The music album of the film is composed by Rajesh Roy. The lyrics have been written by Gautam Sushmit, Sumit Acharya, Priyo Chattopadhyay and Rajesh Roy.

Track listing
| No. | Title | Lyrics | Singer(s) | Length |
|---|---|---|---|---|
| 1. | "Neka Neka" | Gautam Susmit | Shaan Manjeera Ganguly | 04:40 |
| 2. | "Koro Selam" | Sumit Acharya | Kunal Ganjawala Rajesh Roy Kalpana | 03:09 |
| 3. | "Aaha" | Priyo Chatterjee | Pritha Majumder Ananya Wadkar Rajesh Roy | 04:25 |
| 4. | "Akhno Jano" | Rajesh Roy | Kunal Ganjawala Pritha Majumder | 03:33 |
| 5. | "Cholo Kheli Prem Prem" |  |  | 04:22 |
| Total length: |  |  |  | 22:43 |

==Critical response==
Amrita Roy Choudhury of The Times of India gave the film a rating of 3.5/5 stars and wrote "Wanted has all the right ingredients – stylised action sequences (certainly new to the Bengali audience), a gripping narrative backed by solid performances, a powerful presentation technique and an extremely well packaging, to top it all.
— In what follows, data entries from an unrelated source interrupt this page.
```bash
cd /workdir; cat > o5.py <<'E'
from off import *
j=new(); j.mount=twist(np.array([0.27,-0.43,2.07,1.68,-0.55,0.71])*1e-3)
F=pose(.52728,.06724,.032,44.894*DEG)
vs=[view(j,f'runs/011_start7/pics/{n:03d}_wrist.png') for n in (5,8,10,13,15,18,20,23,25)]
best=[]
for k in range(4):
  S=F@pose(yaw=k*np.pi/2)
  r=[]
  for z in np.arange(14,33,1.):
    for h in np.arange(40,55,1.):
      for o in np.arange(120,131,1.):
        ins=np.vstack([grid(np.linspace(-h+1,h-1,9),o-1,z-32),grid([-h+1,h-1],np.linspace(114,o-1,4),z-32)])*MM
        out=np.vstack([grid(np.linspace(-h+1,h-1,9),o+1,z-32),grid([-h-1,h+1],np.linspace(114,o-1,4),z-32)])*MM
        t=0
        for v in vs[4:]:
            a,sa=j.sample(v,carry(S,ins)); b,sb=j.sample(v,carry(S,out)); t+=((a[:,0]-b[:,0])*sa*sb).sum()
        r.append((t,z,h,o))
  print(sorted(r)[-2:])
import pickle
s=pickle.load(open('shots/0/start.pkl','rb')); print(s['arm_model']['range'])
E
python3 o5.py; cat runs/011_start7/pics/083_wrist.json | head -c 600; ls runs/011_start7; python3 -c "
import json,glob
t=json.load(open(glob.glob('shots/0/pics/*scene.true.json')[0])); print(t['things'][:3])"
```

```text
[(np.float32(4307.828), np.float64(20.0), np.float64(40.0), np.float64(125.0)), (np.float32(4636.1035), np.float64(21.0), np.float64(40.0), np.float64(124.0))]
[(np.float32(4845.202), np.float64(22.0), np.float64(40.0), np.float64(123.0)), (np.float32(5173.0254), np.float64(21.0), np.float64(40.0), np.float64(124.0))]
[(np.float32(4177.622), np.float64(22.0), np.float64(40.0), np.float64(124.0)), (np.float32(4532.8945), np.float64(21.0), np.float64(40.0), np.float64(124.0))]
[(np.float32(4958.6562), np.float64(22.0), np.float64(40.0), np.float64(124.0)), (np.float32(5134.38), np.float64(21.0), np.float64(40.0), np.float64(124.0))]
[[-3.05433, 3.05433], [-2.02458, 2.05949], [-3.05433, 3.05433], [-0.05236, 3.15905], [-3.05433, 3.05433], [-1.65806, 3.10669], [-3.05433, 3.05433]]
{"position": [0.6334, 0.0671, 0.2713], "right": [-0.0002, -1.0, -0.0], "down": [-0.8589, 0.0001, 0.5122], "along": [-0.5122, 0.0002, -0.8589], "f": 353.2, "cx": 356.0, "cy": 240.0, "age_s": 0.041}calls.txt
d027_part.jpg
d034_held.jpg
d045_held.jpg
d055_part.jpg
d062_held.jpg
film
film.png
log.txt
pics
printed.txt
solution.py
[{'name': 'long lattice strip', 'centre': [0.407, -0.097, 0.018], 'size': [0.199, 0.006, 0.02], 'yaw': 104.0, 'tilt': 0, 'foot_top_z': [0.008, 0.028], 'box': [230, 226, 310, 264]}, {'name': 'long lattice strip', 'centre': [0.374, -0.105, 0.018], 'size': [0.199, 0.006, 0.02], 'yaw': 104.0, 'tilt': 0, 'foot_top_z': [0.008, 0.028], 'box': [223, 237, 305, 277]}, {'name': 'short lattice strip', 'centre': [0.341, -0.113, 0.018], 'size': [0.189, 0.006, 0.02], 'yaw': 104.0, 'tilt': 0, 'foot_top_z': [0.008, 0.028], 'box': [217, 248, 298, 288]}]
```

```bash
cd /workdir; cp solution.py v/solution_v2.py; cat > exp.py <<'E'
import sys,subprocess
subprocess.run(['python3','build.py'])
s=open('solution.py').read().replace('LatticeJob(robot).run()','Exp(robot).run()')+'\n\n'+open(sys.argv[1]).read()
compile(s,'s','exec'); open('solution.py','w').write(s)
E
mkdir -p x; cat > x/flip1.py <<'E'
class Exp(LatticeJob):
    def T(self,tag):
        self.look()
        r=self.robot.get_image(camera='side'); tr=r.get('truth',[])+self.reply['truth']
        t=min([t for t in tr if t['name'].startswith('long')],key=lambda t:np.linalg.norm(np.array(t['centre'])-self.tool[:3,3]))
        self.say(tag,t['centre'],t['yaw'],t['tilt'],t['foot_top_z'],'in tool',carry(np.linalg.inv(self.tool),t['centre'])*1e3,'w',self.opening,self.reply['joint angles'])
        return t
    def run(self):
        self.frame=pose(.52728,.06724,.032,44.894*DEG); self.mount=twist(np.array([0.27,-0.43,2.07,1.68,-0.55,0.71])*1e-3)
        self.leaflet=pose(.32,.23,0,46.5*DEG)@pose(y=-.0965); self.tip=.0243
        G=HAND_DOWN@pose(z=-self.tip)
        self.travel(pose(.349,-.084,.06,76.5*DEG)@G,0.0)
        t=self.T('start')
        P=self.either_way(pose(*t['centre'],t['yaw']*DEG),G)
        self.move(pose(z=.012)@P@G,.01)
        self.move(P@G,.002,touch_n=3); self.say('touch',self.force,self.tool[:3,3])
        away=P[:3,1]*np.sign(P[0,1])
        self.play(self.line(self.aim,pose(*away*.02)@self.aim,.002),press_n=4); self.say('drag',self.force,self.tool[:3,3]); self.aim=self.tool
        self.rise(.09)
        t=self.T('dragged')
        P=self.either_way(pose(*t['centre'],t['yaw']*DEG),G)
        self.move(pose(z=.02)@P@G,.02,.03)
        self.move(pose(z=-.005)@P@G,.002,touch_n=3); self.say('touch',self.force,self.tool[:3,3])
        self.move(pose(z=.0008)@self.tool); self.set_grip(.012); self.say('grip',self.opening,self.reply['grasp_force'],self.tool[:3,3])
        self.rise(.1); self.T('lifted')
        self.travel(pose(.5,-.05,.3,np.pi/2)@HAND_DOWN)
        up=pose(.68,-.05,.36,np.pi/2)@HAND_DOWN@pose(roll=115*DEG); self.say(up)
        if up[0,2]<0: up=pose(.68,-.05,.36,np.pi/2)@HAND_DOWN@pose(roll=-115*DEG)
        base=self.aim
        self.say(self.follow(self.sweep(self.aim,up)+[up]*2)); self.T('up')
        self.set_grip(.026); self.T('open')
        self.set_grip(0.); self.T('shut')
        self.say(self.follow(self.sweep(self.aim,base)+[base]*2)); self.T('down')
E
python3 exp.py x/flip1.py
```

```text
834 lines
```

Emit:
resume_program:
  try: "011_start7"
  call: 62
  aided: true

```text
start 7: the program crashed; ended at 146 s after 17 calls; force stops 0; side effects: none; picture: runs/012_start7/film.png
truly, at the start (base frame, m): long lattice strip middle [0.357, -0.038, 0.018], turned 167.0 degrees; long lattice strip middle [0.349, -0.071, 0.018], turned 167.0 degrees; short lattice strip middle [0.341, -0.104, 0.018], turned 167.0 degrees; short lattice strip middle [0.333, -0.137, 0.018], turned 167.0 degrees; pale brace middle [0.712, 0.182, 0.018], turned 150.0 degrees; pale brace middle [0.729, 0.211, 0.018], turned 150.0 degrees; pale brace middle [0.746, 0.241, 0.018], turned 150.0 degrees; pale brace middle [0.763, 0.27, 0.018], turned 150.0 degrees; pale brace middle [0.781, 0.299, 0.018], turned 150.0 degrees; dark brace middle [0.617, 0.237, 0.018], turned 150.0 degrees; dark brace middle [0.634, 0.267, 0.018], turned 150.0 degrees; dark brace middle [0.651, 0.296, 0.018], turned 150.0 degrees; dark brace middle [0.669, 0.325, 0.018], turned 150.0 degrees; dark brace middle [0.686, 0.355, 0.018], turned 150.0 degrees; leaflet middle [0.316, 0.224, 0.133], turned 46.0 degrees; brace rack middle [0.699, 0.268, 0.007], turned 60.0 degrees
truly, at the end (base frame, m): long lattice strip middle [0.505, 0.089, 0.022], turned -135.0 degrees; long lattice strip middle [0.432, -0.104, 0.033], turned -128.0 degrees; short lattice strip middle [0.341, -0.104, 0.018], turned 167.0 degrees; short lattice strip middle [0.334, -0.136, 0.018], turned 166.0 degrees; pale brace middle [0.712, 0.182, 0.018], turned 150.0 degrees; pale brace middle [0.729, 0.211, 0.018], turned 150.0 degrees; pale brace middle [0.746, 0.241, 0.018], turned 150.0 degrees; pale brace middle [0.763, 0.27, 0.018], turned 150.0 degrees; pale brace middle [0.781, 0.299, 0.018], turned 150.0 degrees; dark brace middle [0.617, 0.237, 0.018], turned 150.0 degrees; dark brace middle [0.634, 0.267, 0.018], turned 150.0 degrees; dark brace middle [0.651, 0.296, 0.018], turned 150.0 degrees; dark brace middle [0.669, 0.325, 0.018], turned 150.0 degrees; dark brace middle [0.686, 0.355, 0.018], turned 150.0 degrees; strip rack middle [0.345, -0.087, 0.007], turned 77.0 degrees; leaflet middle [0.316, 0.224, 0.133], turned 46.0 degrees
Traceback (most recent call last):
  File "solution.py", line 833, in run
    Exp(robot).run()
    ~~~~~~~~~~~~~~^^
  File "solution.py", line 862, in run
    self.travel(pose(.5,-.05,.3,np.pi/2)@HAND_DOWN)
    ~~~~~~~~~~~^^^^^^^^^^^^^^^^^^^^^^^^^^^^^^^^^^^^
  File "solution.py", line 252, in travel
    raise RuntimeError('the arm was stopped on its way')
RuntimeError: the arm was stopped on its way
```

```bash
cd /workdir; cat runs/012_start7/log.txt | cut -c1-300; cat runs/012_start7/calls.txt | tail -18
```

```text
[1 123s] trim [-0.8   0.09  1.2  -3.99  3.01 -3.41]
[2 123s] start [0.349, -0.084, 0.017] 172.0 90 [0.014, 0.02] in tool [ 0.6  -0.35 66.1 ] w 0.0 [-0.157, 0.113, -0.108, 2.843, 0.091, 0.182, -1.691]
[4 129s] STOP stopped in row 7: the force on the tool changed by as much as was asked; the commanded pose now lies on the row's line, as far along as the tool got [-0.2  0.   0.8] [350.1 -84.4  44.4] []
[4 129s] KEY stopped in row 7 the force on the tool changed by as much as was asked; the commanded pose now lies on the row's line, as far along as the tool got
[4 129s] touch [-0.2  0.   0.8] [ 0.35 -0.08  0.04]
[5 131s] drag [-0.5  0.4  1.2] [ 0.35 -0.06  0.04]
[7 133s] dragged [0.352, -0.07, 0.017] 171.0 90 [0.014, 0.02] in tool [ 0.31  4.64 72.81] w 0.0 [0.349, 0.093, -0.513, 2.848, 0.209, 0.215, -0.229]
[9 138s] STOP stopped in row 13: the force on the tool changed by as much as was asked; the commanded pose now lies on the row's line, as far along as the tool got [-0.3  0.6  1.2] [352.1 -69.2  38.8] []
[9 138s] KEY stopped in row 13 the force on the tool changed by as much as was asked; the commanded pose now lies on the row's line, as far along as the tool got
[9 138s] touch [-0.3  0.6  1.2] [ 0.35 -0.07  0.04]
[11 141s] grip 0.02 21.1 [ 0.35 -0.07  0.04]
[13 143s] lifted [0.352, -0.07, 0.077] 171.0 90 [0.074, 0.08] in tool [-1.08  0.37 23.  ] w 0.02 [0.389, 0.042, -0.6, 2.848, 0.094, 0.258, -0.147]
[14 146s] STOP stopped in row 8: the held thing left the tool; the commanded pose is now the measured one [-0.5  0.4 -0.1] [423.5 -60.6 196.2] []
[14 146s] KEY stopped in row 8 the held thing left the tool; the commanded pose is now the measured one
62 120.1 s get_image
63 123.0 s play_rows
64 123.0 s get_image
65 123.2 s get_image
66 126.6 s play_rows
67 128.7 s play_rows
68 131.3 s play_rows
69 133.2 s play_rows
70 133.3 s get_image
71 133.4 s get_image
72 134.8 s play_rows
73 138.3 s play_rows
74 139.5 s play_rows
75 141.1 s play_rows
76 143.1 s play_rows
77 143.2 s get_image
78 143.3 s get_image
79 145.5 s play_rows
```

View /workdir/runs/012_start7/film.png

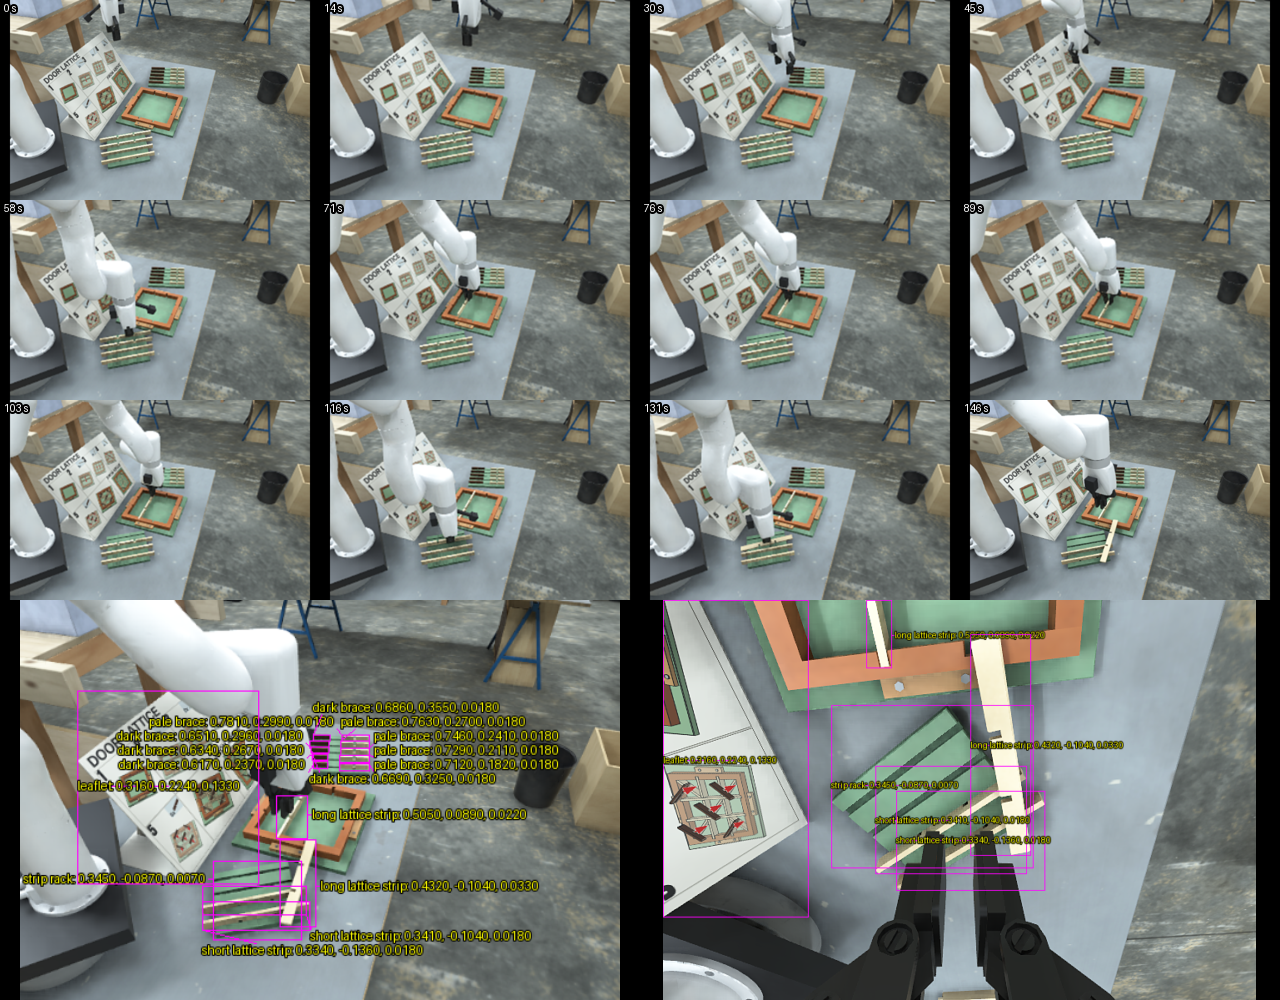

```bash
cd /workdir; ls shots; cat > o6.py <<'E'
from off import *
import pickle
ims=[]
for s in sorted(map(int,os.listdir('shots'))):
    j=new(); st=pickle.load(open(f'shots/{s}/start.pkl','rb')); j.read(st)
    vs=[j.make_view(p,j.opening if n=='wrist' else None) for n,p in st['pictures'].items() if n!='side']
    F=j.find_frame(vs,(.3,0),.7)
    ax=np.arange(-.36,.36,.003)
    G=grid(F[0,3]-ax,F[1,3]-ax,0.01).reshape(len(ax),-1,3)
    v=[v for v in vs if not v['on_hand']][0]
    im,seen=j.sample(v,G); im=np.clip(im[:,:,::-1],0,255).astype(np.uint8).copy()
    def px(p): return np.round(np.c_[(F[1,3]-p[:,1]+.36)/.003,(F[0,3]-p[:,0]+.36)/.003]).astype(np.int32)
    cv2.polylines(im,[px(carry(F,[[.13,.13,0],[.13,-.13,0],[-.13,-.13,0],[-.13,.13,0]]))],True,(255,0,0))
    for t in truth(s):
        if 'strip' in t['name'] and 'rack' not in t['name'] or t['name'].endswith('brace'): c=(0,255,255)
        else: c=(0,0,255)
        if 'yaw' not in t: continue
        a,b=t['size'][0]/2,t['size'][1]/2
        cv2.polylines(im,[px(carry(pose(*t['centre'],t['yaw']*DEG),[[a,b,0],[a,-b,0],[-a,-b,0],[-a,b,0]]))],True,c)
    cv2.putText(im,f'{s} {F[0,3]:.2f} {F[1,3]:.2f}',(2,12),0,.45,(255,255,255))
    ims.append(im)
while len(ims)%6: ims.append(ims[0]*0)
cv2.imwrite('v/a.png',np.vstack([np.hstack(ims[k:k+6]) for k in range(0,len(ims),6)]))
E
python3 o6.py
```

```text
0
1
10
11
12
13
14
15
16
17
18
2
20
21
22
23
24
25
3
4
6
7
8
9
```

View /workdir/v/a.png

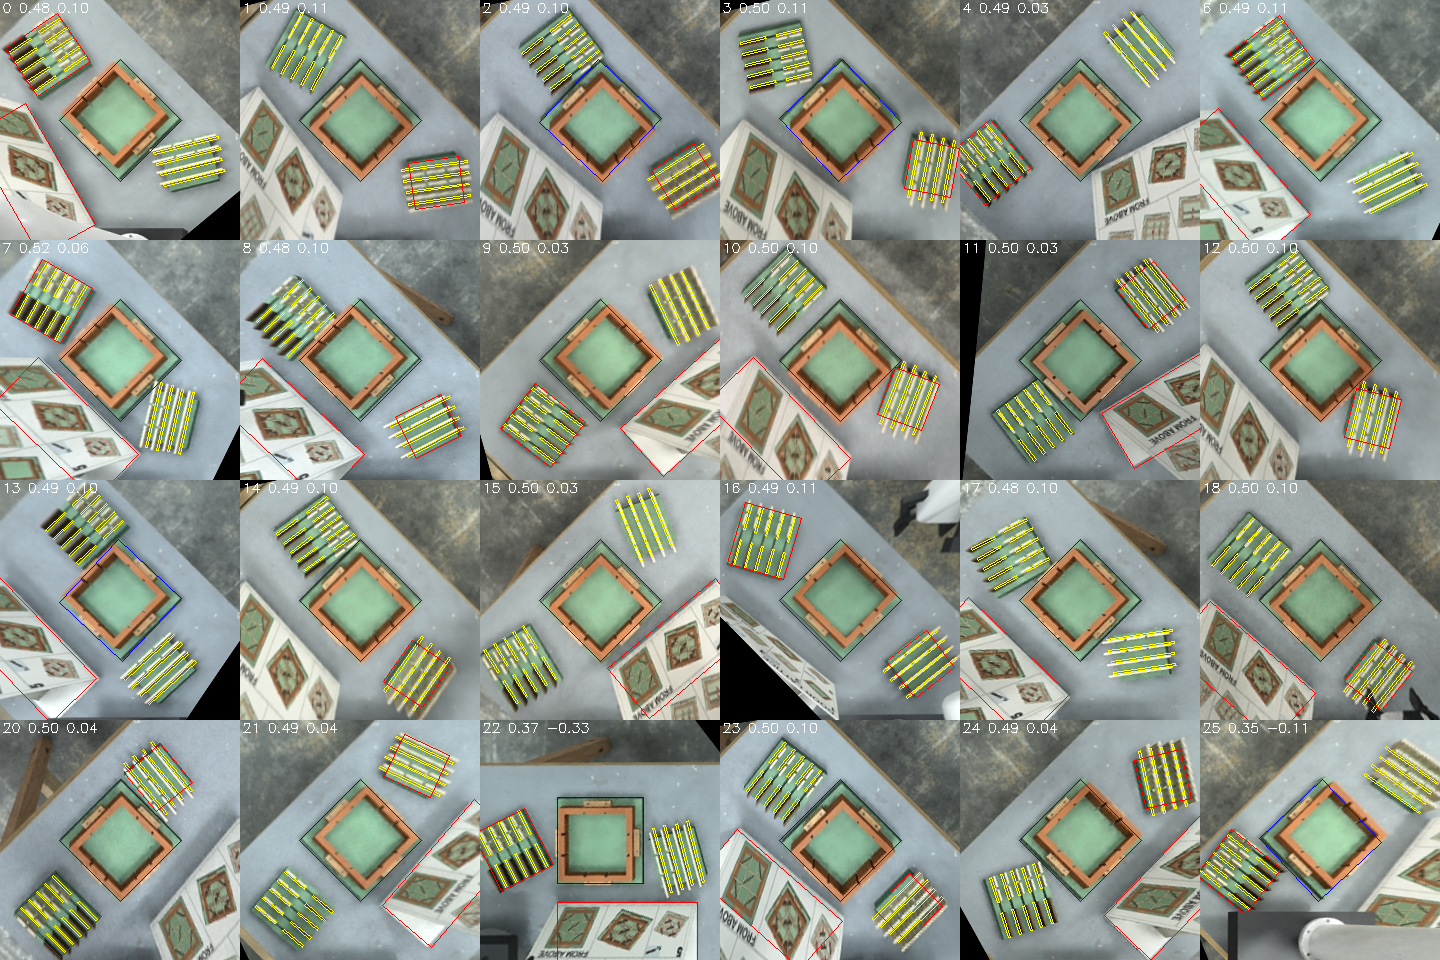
Jeet proves once again that he is a seasoned actor who has gotten better with time. Srabanti looks cute as the chulbuli Pooja, who falls hook, line and sinker for Raja whom she assumes to be gramer paliye jaoya chhele, Shibu. Kharaj does a fabulous job as the funnyman and even before he opened his mouth, the audience was in splits. Another surprise in the film comes in the form of Sharad Kapoor aka Salim Khan, the CBI officer whose only weakness is good-looking women. His character too is well-etched out and adds that extra zing to the narrative."